Roberto Aguilar ReyesRoberto dejó sola a su esposa y huérfanos a dos hijos, víctimas también que pagan caro el precio de la maldad de otros.

La tierra camagüeyana lo vio nacer el cuatro de julio de 1956 en un hogar caracterizado por la modestia y laboriosidad, cualidades que marcarían por siempre su actitud ante la vida.

Su disciplina y responsabilidad ante el trabajo, hizo que ingresara a las filas de la Unión de Jóvenes Comunistas con 16 años y con 28 pasara al Partido, organizaciones en las que ocupó diferentes cargos.

Luego de concluido el Servicio Militar, siguió en la vida militar. Por su buen comportamiento y firme decisión de apoyo a la Revolución, obtuvo en dos ocasiones la condición de Vanguardia Nacional de las FAR, la medalla Ignacio Agramonte de III clases, la distinción del Servicio Distinguido de las FAR, entre otras condecoraciones.

En la década de 1990 por el aumento de las salidas ilegales que se producían de forma continua por elementos contrarrevolucionarios, en la Unidad 4349, a la cual pertenecía Roberto, se toman medidas para evitar estos desórdenes, entre ellas, colocar un oficial armado en el barco auxiliar ferrocemento 5034 que trasladaba el personal de la Unidad hasta el muelle de playa La Boca y viceversa.

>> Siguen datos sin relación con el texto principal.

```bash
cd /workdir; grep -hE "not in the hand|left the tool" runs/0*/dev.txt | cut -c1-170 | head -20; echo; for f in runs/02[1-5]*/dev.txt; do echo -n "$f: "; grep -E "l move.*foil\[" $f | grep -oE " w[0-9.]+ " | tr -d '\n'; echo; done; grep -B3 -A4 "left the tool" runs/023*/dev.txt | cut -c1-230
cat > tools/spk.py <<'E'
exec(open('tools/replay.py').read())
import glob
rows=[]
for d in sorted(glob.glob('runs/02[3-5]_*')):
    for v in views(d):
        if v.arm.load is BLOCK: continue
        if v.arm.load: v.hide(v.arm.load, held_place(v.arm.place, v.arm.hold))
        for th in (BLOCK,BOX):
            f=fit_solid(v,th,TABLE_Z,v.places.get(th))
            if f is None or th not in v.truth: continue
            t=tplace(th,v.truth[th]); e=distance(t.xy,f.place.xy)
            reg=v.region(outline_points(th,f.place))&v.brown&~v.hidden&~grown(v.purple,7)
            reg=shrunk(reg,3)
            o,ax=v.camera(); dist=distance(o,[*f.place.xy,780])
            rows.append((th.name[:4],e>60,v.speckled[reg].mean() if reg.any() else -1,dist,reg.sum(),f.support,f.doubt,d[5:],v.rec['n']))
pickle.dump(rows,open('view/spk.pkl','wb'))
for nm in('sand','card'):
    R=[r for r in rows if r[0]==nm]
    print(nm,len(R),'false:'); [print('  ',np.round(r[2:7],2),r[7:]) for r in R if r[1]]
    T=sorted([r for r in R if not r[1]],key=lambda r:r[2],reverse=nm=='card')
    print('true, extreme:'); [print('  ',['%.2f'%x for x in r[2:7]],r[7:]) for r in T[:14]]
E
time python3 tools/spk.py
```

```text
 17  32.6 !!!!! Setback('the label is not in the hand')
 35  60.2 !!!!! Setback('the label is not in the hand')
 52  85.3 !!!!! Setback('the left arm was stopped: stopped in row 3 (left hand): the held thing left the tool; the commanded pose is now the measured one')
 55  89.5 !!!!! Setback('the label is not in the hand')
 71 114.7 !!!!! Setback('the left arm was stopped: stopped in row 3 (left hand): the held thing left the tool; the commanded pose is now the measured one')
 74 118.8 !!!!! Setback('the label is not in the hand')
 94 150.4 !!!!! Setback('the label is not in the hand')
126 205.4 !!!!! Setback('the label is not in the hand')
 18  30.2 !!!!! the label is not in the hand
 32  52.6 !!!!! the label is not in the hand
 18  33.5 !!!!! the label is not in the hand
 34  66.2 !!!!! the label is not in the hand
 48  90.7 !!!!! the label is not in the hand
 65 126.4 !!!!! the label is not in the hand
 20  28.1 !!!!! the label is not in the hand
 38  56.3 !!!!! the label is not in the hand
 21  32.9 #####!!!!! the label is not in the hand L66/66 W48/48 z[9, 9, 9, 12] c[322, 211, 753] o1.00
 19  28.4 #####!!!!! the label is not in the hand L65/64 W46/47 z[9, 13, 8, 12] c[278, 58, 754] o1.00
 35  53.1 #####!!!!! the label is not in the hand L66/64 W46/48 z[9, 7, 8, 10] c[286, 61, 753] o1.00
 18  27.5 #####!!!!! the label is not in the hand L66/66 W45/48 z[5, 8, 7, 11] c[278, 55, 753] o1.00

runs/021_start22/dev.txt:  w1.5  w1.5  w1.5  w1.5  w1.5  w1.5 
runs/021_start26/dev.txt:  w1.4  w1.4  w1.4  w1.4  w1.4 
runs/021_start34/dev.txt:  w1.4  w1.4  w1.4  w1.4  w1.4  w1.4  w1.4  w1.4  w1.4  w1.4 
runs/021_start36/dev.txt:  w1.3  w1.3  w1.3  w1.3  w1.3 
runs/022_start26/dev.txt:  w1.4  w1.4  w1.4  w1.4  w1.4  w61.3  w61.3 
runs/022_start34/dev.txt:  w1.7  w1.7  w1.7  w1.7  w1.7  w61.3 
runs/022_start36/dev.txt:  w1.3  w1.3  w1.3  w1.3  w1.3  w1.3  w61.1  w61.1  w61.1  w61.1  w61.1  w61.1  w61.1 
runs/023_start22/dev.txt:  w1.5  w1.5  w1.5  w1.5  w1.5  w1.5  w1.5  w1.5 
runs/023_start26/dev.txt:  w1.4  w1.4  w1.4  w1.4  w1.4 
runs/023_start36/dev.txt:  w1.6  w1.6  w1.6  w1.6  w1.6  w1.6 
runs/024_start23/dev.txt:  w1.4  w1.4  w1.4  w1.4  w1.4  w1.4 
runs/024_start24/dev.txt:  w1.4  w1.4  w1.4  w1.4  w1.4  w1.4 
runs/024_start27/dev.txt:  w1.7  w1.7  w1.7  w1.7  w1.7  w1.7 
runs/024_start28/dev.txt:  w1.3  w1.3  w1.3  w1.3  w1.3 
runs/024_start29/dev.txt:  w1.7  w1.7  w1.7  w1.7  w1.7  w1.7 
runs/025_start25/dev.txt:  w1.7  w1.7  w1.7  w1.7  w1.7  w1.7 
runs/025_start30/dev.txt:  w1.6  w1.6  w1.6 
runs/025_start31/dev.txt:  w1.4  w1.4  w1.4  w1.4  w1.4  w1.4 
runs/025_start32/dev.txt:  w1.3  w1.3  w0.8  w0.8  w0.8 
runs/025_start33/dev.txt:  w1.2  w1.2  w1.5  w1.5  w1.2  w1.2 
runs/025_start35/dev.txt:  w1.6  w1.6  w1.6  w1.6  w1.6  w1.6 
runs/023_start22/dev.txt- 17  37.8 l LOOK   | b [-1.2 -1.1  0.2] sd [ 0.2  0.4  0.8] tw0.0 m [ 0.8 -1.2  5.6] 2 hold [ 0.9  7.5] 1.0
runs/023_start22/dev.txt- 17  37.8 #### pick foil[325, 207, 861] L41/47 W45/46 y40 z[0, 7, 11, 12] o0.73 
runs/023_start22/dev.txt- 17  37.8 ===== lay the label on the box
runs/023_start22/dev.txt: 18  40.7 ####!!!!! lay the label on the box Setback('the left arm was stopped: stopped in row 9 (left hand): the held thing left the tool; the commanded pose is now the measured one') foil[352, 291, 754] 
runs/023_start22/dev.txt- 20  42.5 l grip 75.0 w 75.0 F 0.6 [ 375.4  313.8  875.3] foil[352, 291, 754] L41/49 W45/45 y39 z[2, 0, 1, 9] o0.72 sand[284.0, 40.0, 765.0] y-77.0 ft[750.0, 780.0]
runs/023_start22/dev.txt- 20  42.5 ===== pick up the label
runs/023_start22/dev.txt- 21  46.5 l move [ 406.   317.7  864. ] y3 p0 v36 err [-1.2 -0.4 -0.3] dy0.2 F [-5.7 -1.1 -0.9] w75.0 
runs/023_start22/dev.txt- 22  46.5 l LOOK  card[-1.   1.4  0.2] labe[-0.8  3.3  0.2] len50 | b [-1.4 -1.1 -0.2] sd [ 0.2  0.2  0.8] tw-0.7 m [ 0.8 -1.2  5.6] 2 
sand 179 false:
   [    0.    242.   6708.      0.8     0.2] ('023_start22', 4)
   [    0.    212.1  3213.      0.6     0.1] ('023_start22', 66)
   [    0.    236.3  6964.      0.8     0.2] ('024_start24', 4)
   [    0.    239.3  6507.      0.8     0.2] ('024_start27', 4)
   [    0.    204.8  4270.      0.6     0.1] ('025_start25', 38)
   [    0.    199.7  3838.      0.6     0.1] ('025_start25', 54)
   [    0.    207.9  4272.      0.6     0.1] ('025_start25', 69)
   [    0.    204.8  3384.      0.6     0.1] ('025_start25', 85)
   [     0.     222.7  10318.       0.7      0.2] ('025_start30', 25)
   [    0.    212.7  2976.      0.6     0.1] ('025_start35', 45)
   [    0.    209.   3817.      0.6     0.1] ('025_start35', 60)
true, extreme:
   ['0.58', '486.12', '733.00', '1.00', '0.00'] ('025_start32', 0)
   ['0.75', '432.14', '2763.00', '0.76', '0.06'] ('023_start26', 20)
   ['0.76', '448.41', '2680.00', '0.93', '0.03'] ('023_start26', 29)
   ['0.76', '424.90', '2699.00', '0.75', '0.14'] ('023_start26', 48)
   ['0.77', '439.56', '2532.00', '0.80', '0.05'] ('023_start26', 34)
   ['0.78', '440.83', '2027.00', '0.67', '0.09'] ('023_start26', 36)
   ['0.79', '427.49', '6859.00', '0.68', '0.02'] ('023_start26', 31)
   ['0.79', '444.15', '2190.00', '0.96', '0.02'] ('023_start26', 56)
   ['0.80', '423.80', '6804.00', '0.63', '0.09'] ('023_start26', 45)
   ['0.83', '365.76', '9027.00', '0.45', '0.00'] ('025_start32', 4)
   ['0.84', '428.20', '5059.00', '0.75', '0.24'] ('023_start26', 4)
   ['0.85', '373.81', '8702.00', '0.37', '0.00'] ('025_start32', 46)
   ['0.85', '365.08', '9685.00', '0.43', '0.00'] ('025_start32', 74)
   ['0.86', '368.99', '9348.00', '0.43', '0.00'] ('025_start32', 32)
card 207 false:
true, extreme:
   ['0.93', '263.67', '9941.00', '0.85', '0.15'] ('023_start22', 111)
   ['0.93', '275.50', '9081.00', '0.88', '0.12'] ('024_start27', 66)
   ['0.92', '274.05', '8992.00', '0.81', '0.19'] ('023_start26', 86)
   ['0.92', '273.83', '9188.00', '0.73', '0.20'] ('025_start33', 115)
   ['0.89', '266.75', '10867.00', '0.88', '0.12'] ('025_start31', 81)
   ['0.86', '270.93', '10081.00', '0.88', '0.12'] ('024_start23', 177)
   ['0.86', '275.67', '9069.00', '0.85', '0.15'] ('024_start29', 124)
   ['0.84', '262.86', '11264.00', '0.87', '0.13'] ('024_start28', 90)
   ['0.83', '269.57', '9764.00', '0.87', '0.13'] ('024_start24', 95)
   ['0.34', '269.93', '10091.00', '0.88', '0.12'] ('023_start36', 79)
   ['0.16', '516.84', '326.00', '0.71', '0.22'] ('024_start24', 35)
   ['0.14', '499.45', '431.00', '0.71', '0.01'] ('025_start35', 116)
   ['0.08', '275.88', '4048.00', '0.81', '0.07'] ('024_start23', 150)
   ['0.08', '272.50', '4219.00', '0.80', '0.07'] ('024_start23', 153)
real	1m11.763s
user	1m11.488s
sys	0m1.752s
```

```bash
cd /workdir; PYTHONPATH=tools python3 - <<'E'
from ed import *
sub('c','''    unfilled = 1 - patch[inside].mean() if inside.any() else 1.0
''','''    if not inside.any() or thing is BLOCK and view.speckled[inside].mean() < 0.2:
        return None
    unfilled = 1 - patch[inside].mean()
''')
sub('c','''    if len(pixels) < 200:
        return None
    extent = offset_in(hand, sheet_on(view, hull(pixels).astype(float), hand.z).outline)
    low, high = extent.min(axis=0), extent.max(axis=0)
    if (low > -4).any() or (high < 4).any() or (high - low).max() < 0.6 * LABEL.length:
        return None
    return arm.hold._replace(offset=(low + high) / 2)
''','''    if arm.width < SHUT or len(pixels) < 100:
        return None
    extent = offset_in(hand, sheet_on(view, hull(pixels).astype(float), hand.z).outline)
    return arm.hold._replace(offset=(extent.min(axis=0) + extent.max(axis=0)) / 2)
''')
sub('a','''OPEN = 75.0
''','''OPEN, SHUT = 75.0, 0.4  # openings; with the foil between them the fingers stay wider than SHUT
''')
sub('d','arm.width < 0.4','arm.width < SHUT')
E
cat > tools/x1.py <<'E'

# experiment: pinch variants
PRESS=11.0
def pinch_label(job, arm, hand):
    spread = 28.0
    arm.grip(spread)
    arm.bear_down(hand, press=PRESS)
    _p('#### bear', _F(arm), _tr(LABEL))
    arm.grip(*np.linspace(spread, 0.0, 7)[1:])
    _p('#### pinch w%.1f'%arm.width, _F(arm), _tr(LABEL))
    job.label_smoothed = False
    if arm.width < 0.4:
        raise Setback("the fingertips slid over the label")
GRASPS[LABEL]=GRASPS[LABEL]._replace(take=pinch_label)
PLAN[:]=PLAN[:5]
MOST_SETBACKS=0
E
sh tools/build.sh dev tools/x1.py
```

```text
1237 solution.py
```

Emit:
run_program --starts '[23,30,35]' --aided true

El ocho de agosto de 1994, era un día como otro cualquiera, en esta ocasión le correspondió el traslado de los pasajeros al teniente de navío Roberto Aguilar.

Cuando el barco llegó al puerto del Mariel, desembarcó a tres trabajadores civiles. En el lugar se encontraba el marinero del Servicio Militar General Leonel Macas González, quien solicitó que lo llevaran para la Unidad, a lo cual accedió Roberto.

Durante la travesía Macas González, con el objetivo de robarse la embarcación, extrajo un revolver de la jaba que llevaba, efectuándole por la espalda dos disparos al oficial, quien cayó al agua mortalmente herido.

Durante varios días lo buscaron sin encontrarlo, hasta que su cuerpo salió a flote. Llevaba puesto su pullover a rayas de marinero.

Por acuerdo del Consejo de Estado, fue condecorado postmortem con la orden Antonio Maceo y ascendido al grado de capitán de Corbeta.